Things change, people say. Well, people can change, too, and sometimes, they pick the worst times to do that.
Like after a wedding, for example, just as the happy couple is getting into the joys and expectations of married life. Or, perhaps, in the more common scenario, it happens a bit later on in a marriage.
Suddenly, one half of the couple seems very different than before – demanding, argumentative, uncooperative, selfish, maybe unfaithful; it can be any change in personality, any aberrant behavior – and the beginning of a trying time.
It can be also a tremendous challenge and much more difficult to rectify, of course, than two people, who are just dating, who can more easily go their separate ways without all of the baggage and legal complications of wedded life. Still, if committed and deeply involved, it may be just as important for them to try to stay together as for a married couple.
So, what are couples in and out of marriage to do? Can the problem partner be changed back? Is that the way to go? Or is compromise the key?
"There are many reasons someone may change, including an affair, and an underlying mood or anxiety disorder," said Anna G. Lipshutz, a licensed clinical social worker in private individual and family psychotherapy practice in Ardmore.
"In each case, the couple should reinvent and invent ways to re-establish better communications, and also try to recover old interests, as well as create new ones, in which they both can participate and share because the goal is to stay together, and to enjoy being with each other," she stated.
Some change can also be for the better, she acknowledged: "If someone were extremely dependent before and now is more independent, for example, that kind of change can be good for the one and can be for the good of both people in the relationship, even though it may prove difficult for both at first."
If the change is one that isn't major – it could be anything slightly to moderately different – and doesn't threaten the fabric of a relationship, then, she continued, it's possible and acceptable to "change" the person back, so to speak.
The Three C's
Through care, communication and commitment.
"The goal is to have a couple grow, change and develop together," said Lipshutz.
But if the change is a major one that causes disruption, no amount of "care, communication and commitment" will keep them together.
Therapists will tell the couple, she noted, to discuss the issue rather than point accusatory fingers.
In the end, any final decisions about the couple's fate must be made by the two together since growth and change are part of any relationship, said Lipshutz, adding that some couples grow/change at "different rates and faster speeds."
If the couple isn't able to make progress on its own – if any change has created a concern for personal safety for one or both partners – then they may want to seek outside professional help. "Seeking help isn't based on time, but on the change causing overwhelming distress. If counseling becomes necessary, it's always best to find a specialist who will address the specific problem, which could be drug addiction, alcohol abuse or aggressive behavior," explained Lipshutz.
For couples perhaps planning marriage, it's best to work on any issues of change well before the wedding, she advised, since personality and behavioral changes aren't likely to change afterward.
David Baron, D.O., professor and chair of psychiatry at Temple University School of Medicine and Hospital, said that couples must take some basic steps when change occurs. "First, they should identify the cause of the change – is it, for example, a change in attitude?
"Also, the couple must decide if it is an actual change by one person or a perceived [change] by the other partner, who may think he or she notices some change when in fact there really isn't any," said Baron, who did couples therapy in Los Angeles as a member of the University of Southern California faculty in the late 1970s and mid-'80s.

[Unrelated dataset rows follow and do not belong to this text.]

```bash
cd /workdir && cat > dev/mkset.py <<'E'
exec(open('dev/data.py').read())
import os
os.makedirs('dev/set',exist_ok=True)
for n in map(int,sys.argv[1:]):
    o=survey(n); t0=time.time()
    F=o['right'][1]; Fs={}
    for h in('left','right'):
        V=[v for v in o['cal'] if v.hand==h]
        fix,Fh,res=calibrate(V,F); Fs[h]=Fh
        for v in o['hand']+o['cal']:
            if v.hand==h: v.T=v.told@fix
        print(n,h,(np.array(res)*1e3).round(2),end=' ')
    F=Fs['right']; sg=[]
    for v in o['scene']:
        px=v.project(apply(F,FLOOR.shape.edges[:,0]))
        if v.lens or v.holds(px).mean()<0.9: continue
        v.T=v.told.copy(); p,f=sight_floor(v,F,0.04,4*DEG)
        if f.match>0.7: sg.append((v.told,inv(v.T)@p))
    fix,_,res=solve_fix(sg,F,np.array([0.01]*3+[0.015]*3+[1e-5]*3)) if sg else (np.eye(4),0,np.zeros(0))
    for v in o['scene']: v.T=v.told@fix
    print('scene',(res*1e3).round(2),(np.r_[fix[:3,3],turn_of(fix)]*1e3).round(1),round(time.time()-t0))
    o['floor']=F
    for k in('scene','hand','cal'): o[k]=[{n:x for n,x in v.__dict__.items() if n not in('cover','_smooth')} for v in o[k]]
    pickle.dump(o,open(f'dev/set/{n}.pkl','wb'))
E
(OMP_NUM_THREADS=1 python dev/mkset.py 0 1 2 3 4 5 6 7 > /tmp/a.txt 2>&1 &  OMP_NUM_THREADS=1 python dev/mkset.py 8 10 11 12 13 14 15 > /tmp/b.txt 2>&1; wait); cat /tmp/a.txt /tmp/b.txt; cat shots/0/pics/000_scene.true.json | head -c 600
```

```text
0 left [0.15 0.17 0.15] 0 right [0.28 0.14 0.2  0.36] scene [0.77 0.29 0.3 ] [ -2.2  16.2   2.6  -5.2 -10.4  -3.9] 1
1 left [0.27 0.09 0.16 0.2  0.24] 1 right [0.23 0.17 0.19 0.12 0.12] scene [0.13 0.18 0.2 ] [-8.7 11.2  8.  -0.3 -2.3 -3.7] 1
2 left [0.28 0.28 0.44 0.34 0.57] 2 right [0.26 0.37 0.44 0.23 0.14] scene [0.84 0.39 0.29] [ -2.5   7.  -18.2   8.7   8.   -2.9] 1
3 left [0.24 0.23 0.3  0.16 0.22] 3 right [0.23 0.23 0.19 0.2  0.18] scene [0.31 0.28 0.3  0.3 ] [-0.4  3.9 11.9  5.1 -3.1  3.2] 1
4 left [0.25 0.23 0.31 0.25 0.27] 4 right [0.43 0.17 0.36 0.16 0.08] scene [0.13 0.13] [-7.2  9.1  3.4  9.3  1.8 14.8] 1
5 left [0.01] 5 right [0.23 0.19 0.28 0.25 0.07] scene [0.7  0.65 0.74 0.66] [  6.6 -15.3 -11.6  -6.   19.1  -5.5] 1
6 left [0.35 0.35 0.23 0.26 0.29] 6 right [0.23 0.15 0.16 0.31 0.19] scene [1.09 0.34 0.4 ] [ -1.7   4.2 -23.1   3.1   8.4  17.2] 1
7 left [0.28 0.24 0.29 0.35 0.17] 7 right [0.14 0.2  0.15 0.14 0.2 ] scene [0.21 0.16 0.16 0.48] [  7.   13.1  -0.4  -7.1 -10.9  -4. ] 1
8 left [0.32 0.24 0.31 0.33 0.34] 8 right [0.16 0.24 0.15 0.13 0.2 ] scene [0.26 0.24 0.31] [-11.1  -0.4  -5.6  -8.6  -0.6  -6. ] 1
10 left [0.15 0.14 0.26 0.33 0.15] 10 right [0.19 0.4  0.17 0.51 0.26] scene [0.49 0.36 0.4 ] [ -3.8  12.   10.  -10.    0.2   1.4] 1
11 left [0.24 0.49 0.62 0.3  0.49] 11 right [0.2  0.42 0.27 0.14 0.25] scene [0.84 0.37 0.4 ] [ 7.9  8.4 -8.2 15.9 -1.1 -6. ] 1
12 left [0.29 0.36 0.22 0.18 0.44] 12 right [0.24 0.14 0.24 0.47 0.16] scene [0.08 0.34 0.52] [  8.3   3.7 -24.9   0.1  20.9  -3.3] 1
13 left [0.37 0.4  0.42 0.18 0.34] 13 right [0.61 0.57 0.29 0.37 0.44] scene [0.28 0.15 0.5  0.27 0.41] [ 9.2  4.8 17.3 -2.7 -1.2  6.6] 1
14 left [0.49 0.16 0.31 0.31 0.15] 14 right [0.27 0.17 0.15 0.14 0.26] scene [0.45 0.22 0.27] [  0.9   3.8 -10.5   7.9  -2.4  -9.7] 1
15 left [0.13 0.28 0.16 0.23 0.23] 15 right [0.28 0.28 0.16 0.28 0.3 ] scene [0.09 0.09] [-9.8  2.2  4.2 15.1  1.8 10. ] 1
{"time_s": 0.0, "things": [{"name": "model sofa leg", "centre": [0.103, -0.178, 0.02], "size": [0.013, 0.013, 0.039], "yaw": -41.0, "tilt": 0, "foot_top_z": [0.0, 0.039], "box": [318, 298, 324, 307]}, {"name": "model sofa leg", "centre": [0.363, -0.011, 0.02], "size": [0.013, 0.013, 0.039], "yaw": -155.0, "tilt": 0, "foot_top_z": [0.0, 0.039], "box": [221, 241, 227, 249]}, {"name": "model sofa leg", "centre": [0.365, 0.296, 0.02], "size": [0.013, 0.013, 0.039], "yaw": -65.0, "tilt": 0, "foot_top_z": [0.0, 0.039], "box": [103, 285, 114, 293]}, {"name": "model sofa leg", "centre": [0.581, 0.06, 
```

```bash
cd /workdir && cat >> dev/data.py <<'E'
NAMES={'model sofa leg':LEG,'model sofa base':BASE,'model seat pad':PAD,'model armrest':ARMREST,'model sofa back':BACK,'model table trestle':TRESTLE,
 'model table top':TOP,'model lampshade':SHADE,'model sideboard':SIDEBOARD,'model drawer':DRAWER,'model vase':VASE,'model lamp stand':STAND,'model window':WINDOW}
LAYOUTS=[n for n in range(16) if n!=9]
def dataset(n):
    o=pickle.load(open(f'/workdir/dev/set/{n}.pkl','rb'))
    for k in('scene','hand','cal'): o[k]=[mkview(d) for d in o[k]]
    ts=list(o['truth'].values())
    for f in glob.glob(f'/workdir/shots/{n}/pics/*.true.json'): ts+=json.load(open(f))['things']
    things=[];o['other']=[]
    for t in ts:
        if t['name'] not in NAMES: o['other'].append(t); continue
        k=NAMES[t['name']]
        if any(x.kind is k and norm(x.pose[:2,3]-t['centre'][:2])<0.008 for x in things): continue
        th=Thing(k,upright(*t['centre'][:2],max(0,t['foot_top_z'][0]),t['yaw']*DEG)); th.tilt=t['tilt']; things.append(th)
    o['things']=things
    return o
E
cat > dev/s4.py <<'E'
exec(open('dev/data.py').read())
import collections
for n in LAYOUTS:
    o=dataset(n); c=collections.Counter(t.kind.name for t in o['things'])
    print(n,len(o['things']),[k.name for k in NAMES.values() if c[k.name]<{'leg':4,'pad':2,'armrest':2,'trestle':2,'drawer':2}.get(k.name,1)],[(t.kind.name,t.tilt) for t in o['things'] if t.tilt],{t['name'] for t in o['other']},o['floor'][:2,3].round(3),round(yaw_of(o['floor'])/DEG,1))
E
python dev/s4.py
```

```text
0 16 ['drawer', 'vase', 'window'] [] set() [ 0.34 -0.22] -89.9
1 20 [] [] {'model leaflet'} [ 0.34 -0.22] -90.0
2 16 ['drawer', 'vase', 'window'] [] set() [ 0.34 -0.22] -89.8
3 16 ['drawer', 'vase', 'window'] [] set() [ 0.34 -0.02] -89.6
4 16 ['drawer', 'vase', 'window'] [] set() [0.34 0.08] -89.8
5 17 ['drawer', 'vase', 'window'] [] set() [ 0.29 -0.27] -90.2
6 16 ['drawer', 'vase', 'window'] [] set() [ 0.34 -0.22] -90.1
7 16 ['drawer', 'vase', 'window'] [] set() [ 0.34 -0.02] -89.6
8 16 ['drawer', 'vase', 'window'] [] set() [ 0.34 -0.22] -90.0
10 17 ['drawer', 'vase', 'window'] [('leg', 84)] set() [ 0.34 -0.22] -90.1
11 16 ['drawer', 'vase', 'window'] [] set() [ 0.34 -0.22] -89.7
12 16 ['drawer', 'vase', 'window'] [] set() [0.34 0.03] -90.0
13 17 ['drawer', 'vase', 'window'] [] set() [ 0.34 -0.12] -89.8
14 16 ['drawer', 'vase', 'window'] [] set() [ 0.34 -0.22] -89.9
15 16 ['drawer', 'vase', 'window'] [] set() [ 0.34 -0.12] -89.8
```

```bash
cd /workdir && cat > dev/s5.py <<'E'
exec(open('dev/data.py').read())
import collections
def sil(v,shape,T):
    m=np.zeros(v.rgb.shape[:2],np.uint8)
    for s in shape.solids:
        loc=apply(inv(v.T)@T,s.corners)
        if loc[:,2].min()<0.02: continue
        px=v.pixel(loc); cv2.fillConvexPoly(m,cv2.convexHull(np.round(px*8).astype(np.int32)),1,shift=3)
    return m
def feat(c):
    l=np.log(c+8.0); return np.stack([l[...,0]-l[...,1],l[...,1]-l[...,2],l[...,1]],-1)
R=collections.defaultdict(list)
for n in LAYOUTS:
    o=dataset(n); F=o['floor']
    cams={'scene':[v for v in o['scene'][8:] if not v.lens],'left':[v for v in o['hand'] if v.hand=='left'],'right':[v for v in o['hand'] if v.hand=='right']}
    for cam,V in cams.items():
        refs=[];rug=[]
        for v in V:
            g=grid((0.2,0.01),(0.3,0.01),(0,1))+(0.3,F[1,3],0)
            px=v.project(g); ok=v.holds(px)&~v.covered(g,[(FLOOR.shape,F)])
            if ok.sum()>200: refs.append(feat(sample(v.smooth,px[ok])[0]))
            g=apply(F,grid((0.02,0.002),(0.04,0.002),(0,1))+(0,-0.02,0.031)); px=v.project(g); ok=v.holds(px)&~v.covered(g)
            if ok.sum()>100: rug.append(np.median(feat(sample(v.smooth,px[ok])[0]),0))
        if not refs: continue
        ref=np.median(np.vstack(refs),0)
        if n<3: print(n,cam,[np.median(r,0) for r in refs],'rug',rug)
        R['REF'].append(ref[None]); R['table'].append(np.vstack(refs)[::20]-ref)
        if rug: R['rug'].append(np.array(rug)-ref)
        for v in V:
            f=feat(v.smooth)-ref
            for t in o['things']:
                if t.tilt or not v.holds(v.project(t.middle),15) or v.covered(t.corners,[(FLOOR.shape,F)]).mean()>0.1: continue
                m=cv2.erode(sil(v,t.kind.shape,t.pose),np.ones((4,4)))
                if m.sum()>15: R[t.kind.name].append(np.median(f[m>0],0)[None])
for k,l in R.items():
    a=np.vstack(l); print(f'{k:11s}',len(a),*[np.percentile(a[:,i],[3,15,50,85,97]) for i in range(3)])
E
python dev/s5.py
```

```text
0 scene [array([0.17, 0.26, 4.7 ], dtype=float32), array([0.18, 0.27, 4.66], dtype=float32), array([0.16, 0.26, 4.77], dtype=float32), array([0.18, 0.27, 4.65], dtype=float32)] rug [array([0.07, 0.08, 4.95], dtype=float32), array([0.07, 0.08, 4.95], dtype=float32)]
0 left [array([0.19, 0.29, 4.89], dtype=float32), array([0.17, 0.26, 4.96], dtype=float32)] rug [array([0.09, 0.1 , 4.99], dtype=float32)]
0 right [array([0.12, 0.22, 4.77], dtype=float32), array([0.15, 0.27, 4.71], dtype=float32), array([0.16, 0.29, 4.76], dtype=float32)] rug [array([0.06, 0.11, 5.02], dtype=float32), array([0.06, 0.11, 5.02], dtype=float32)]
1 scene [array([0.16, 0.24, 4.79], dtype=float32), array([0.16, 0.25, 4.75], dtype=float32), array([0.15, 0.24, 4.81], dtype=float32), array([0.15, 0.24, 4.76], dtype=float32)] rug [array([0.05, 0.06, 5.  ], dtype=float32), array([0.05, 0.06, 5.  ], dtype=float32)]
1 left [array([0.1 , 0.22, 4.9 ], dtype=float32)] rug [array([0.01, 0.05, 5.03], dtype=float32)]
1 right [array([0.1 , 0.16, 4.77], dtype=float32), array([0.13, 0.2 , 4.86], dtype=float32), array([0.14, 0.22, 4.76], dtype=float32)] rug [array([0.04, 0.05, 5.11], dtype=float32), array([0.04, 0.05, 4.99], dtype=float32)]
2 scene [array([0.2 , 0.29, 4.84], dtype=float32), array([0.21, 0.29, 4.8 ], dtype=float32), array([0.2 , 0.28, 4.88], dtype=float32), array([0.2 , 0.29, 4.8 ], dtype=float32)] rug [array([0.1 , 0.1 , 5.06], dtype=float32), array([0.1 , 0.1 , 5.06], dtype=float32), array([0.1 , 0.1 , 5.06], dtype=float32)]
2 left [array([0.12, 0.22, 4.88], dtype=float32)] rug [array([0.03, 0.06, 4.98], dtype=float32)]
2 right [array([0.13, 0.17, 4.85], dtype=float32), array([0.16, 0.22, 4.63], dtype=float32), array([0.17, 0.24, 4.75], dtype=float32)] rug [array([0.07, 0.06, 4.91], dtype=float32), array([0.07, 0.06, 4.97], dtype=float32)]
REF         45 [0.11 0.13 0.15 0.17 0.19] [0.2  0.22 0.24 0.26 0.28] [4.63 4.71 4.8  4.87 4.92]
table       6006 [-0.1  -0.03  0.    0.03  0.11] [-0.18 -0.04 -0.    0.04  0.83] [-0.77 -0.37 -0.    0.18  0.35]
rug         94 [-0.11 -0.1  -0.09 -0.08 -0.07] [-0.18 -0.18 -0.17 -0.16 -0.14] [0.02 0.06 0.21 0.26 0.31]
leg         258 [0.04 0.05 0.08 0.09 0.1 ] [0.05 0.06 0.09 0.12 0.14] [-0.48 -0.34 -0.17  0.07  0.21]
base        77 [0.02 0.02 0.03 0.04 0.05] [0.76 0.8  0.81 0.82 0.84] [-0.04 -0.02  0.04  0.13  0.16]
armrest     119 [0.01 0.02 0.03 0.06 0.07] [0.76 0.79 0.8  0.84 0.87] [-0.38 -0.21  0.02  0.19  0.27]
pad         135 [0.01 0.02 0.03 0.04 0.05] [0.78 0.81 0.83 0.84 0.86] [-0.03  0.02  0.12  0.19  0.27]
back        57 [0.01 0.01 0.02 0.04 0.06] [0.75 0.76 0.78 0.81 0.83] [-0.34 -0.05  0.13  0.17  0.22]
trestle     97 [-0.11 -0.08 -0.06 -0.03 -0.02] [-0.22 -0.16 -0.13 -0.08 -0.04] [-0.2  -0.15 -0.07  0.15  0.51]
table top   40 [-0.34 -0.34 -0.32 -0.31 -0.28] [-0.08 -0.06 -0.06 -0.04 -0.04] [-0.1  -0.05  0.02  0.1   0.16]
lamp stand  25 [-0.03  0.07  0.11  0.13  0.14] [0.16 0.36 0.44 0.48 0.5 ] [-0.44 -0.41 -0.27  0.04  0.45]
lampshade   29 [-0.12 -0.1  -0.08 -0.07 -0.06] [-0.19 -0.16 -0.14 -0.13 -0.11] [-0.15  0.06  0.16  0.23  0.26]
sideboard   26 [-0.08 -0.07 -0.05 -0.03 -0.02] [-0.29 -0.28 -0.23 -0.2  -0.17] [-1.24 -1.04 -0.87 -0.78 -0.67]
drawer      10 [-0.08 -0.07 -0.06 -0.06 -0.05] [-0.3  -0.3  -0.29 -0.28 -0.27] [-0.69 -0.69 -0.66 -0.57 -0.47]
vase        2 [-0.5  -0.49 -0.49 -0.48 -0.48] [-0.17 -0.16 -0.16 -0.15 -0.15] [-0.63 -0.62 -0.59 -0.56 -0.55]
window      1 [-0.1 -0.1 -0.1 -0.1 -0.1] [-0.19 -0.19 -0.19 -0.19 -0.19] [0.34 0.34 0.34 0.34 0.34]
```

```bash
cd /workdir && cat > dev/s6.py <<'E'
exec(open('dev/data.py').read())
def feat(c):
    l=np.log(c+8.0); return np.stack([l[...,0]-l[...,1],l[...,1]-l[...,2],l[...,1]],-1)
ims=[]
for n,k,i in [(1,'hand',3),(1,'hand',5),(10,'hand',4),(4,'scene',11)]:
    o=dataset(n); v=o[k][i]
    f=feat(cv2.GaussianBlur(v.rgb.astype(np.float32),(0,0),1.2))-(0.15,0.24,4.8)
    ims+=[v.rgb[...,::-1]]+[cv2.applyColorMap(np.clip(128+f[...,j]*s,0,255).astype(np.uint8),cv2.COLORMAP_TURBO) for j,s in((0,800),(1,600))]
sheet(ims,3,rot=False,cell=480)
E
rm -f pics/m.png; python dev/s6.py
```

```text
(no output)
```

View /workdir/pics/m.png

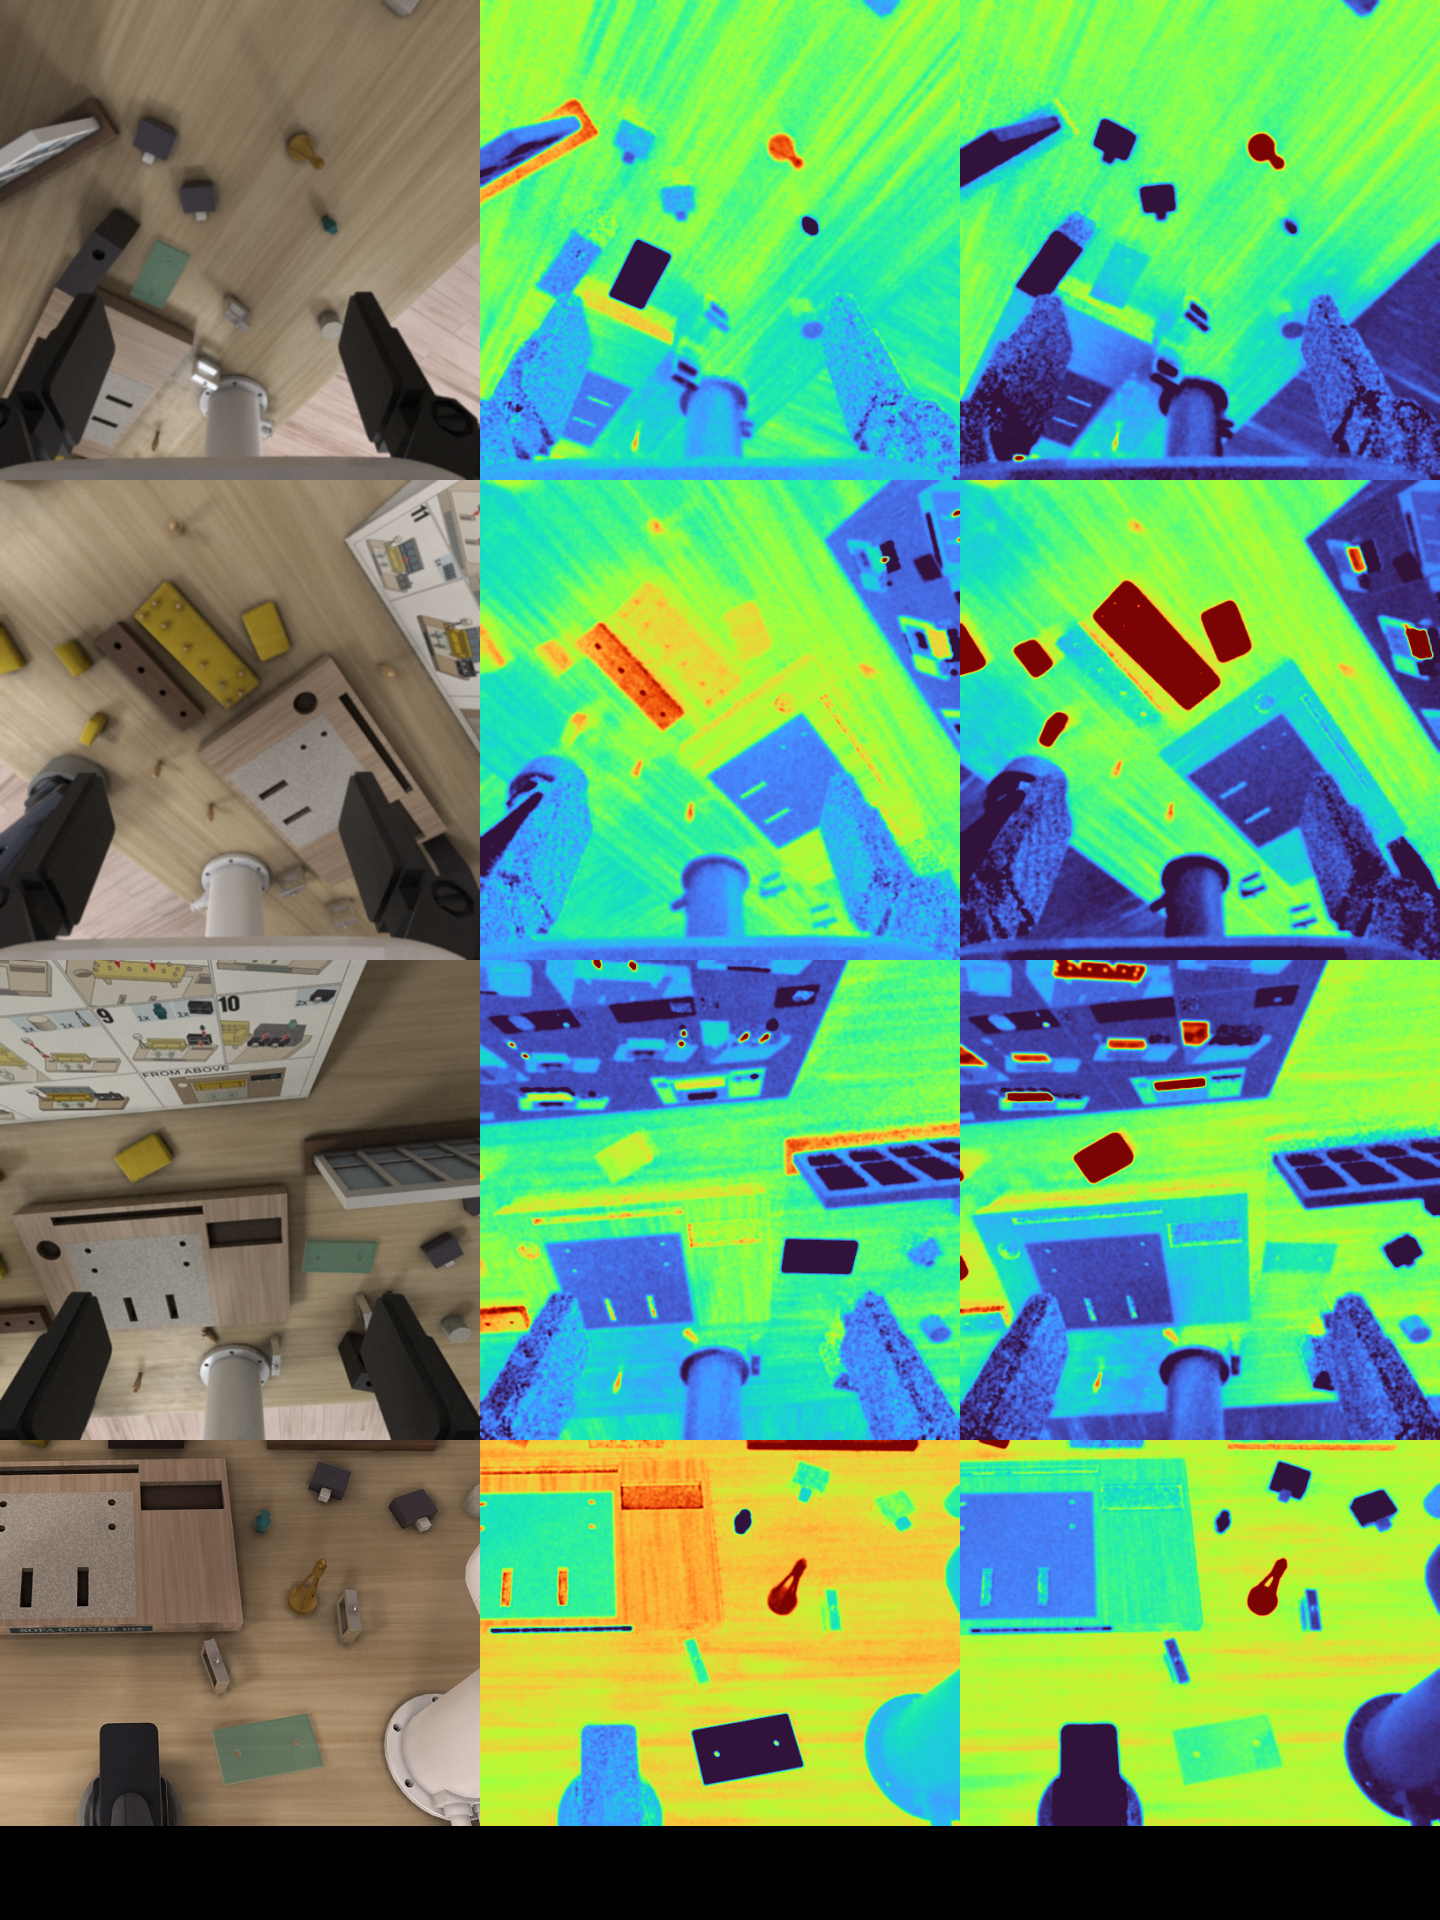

"The best way to know if something has changed is to ask," he said. "The person seeing the change may sense something is different, something is wrong but shouldn't assume it is."
The affected partner should try to understand what the other person is going through, whether it's a mid-life crisis, a depressive episode, a hard time at work, loneliness or some physical change.
"Life events change for a variety of reasons, so try to help the person who has changed in a nonthreatening fashion by being empathetic, loving and caring. Don't blow up and don't discuss the issue of change during an argument," said Baron. "Be very supportive because it could be a psychiatric or psychological problem. If it is, try to get the person help, try to get that person treatment, such as talk therapy. It means loving someone as opposed to demanding that person becomes the way he or she was."
After this, couples must resolve certain key questions, he said, including, for example, if they're staying together solely for the sake of their children.
"They must decide if any change that can't be understood and accepted means ultimately that the marriage is over. It's not always a pleasure to confront these issues, but they have to be dealt with," he said. "There is a high divorce rate in this country, but sometimes it's best to move on."
To Jeanne Meisler, M.D., a Main Line Health System psychiatrist, also in private practice in Bala Cynwyd, change in one or both marriage partners is something "we (psychiatrists and psychologists) see not infrequently for a myriad of causes."
"As someone changes, it may be a pleasing kind of change or otherwise," she said. "If it's a change for the worse, is the cause in the relationship and family, or [is it] external? There are any number of stresses out there.
"If it's the relationship, the couple must first figure out what in the individual's life is causing the change and decide if they want to work it out together.
"Someone can be 'changed back' if the change is a temporary one and as long as it isn't forced by either partner," relayed Meisler. "If permanent, the couple has to either learn to accept it or move on with their lives."